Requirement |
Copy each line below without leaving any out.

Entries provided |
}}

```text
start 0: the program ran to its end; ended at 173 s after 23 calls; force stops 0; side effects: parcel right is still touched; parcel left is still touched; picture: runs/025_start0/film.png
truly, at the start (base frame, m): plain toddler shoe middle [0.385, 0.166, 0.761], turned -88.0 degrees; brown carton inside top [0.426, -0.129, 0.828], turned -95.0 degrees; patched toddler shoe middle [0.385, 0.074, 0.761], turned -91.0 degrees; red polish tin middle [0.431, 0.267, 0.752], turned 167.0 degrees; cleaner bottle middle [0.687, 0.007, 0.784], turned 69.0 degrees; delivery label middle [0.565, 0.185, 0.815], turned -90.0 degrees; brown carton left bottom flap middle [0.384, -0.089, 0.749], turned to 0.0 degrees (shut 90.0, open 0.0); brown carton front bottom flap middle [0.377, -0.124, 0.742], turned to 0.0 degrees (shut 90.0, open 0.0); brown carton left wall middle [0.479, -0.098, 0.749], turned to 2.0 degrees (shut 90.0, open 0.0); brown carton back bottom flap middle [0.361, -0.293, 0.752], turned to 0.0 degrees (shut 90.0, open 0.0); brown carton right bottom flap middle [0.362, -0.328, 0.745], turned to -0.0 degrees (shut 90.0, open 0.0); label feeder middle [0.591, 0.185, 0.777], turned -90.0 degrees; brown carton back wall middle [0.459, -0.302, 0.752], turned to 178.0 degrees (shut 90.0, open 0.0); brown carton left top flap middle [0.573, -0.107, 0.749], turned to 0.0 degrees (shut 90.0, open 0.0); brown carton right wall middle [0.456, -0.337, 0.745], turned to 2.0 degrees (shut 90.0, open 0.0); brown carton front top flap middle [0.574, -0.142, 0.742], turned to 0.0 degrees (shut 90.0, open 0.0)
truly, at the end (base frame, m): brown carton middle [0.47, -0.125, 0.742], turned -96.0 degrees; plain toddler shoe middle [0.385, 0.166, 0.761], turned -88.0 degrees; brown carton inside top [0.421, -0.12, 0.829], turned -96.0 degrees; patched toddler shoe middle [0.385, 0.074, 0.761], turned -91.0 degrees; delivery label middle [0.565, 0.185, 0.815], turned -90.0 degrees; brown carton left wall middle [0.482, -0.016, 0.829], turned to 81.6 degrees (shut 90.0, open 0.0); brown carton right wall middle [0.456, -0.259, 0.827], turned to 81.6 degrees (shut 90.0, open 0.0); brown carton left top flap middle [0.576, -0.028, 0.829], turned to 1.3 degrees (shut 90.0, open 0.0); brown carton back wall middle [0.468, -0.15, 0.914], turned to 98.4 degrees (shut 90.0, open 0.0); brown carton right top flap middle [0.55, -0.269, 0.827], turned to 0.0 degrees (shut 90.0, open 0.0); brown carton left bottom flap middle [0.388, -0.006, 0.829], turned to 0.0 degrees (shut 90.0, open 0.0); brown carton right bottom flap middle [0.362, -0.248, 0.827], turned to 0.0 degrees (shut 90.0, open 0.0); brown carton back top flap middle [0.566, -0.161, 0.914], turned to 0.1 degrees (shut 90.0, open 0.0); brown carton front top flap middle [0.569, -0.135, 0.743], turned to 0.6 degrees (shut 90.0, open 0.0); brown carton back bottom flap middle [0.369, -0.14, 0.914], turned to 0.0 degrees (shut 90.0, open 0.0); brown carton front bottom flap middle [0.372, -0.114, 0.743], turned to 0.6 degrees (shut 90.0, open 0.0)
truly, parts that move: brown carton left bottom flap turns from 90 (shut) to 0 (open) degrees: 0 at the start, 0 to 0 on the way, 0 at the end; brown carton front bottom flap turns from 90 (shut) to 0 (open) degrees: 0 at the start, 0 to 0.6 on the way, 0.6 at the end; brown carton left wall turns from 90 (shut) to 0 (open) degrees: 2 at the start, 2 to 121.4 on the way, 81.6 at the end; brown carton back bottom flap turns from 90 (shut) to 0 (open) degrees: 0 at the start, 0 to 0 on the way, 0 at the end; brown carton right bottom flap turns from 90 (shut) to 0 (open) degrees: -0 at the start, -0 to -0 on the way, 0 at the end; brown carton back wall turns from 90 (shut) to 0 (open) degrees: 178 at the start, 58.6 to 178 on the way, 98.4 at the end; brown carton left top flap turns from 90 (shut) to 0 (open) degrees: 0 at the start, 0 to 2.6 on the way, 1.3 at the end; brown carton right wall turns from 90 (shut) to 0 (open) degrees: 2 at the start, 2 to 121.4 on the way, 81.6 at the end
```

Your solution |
}}

```text
start 0: the program ran to its end; ended at 173 s after 23 calls; force stops 0; side effects: parcel right is still touched; parcel left is still touched; picture: runs/025_start0/film.png
truly, at the start (base frame, m): plain toddler shoe middle [0.385, 0.166, 0.761], turned -88.0 degrees; brown carton inside top [0.426, -0.129, 0.828], turned -95.0 degrees; patched toddler shoe middle [0.385, 0.074, 0.761], turned -91.0 degrees; red polish tin middle [0.431, 0.267, 0.752], turned 167.0 degrees; cleaner bottle middle [0.687, 0.007, 0.784], turned 69.0 degrees; delivery label middle [0.565, 0.185, 0.815], turned -90.0 degrees; brown carton left bottom flap middle [0.384, -0.089, 0.749], turned to 0.0 degrees (shut 90.0, open 0.0); brown carton front bottom flap middle [0.377, -0.124, 0.742], turned to 0.0 degrees (shut 90.0, open 0.0); brown carton left wall middle [0.479, -0.098, 0.749], turned to 2.0 degrees (shut 90.0, open 0.0); brown carton back bottom flap middle [0.361, -0.293, 0.752], turned to 0.0 degrees (shut 90.0, open 0.0); brown carton right bottom flap middle [0.362, -0.328, 0.745], turned to -0.0 degrees (shut 90.0, open 0.0); label feeder middle [0.591, 0.185, 0.777], turned -90.0 degrees; brown carton back wall middle [0.459, -0.302, 0.752], turned to 178.0 degrees (shut 90.0, open 0.0); brown carton left top flap middle [0.573, -0.107, 0.749], turned to 0.0 degrees (shut 90.0, open 0.0); brown carton right wall middle [0.456, -0.337, 0.745], turned to 2.0 degrees (shut 90.0, open 0.0); brown carton front top flap middle [0.574, -0.142, 0.742], turned to 0.0 degrees (shut 90.0, open 0.0)
truly, at the end (base frame, m): brown carton middle [0.47, -0.125, 0.742], turned -96.0 degrees; plain toddler shoe middle [0.385, 0.166, 0.761], turned -88.0 degrees; brown carton inside top [0.421, -0.12, 0.829], turned -96.0 degrees; patched toddler shoe middle [0.385, 0.074, 0.761], turned -91.0 degrees; delivery label middle [0.565, 0.185, 0.815], turned -90.0 degrees; brown carton left wall middle [0.482, -0.016, 0.829], turned to 81.6 degrees (shut 90.0, open 0.0); brown carton right wall middle [0.456, -0.259, 0.827], turned to 81.6 degrees (shut 90.0, open 0.0); brown carton left top flap middle [0.576, -0.028, 0.829], turned to 1.3 degrees (shut 90.0, open 0.0); brown carton back wall middle [0.468, -0.15, 0.914], turned to 98.4 degrees (shut 90.0, open 0.0); brown carton right top flap middle [0.55, -0.269, 0.827], turned to 0.0 degrees (shut 90.0, open 0.0); brown carton left bottom flap middle [0.388, -0.006, 0.829], turned to 0.0 degrees (shut 90.0, open 0.0); brown carton right bottom flap middle [0.362, -0.248, 0.827], turned to 0.0 degrees (shut 90.0, open 0.0); brown carton back top flap middle [0.566, -0.161, 0.914], turned to 0.1 degrees (shut 90.0, open 0.0); brown carton front top flap middle [0.569, -0.135, 0.743], turned to 0.6 degrees (shut 90.0, open 0.0); brown carton back bottom flap middle [0.369, -0.14, 0.914], turned to 0.0 degrees (shut 90.0, open 0.0); brown carton front bottom flap middle [0.372, -0.114, 0.743], turned to 0.6 degrees (shut 90.0, open 0.0)
truly, parts that move: brown carton left bottom flap turns from 90 (shut) to 0 (open) degrees: 0 at the start, 0 to 0 on the way, 0 at the end; brown carton front bottom flap turns from 90 (shut) to 0 (open) degrees: 0 at the start, 0 to 0.6 on the way, 0.6 at the end; brown carton left wall turns from 90 (shut) to 0 (open) degrees: 2 at the start, 2 to 121.4 on the way, 81.6 at the end; brown carton back bottom flap turns from 90 (shut) to 0 (open) degrees: 0 at the start, 0 to 0 on the way, 0 at the end; brown carton right bottom flap turns from 90 (shut) to 0 (open) degrees: -0 at the start, -0 to -0 on the way, 0 at the end; brown carton back wall turns from 90 (shut) to 0 (open) degrees: 178 at the start, 58.6 to 178 on the way, 98.4 at the end; brown carton left top flap turns from 90 (shut) to 0 (open) degrees: 0 at the start, 0 to 2.6 on the way, 1.3 at the end; brown carton right wall turns from 90 (shut) to 0 (open) degrees: 2 at the start, 2 to 121.4 on the way, 81.6 at the end
```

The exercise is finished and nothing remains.